Instead of competing our ethnic cultures with our Canadian identity, I suggest that we embrace the unique look that it can bring to our styles. For this piece I used one “cultural” item and I completed the look using basics and accessories that reflect Western style. This first look was built around this shirt made out of sari material. The vibrant print makes a strong statement, so I paired it with a basic long sleeve shirt underneath and a pair of jeans. Highlighting the blue in the details of the fabric, I chose to use an electric blue clutch with this ensemble to bring in the Western touch.

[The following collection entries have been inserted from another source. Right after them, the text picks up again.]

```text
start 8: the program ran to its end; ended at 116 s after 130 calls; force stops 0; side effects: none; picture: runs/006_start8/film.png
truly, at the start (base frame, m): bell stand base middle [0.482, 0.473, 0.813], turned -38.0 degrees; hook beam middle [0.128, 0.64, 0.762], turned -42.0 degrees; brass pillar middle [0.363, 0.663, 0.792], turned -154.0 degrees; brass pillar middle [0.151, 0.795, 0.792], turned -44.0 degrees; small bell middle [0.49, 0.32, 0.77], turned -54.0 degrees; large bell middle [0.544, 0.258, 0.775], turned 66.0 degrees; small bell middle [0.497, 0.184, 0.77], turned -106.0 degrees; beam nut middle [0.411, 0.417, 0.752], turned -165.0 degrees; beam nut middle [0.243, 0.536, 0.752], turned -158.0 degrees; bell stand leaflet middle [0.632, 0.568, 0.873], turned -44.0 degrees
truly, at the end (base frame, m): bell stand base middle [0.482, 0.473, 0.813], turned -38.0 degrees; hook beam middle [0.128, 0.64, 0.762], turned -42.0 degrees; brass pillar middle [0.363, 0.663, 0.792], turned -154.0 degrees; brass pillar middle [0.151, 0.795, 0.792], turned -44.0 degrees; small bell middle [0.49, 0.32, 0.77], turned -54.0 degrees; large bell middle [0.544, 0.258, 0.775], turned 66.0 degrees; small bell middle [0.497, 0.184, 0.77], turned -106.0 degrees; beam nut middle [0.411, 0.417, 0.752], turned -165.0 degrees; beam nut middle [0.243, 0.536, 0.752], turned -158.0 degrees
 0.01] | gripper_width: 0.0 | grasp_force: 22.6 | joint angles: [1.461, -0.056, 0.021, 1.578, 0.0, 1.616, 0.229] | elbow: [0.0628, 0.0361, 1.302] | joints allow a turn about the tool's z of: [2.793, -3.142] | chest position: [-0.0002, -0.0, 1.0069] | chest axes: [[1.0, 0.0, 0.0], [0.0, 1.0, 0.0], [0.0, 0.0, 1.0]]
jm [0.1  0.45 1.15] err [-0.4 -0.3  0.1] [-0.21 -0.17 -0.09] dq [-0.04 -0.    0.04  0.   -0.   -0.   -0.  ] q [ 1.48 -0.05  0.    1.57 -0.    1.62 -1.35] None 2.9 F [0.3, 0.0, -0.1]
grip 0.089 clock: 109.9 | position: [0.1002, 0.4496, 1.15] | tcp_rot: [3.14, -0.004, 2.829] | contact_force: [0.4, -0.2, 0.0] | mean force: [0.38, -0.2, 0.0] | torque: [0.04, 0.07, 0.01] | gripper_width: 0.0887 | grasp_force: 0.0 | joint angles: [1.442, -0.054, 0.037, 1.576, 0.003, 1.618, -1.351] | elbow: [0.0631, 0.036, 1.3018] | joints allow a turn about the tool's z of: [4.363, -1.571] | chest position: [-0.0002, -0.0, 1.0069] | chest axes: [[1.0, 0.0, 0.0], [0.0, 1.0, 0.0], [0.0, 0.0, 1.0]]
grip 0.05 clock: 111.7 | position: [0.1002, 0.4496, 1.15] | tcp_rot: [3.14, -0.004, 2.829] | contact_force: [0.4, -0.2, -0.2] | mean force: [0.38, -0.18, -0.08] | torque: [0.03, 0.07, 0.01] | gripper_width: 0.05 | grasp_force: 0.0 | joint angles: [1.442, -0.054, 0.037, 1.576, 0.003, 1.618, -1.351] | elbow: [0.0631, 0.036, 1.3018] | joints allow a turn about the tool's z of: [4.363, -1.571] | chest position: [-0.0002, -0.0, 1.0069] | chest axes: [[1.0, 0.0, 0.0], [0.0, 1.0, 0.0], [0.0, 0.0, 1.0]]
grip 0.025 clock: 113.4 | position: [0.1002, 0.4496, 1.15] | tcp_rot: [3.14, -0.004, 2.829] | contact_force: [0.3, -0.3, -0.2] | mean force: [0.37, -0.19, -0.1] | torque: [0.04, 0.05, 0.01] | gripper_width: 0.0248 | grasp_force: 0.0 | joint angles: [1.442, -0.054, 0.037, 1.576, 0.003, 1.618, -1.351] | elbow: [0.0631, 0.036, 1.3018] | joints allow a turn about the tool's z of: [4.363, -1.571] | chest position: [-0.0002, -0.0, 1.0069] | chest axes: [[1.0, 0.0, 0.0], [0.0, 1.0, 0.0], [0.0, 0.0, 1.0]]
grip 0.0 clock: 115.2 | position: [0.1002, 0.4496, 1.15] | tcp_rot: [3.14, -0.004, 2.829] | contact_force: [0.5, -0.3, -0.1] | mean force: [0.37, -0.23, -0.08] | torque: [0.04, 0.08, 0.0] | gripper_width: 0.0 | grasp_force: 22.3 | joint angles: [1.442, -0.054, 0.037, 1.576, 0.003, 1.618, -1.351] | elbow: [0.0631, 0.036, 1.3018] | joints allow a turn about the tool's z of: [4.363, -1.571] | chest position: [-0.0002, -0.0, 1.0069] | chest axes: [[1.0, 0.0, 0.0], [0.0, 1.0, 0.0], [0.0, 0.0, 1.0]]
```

I also added the lovely blue statement necklace, along with the staple watch and leather cuff to finish off the look.
I carry the blue into this young man's outfit as well. Here he is wearing a longer kurta-like tunic over his jeans. This gives him a casual look but suggests a cultural twist to his outfit as well. Without going overboard in the fabric or the embroidery, men have a great selection in the market now to choose something different and fun as well.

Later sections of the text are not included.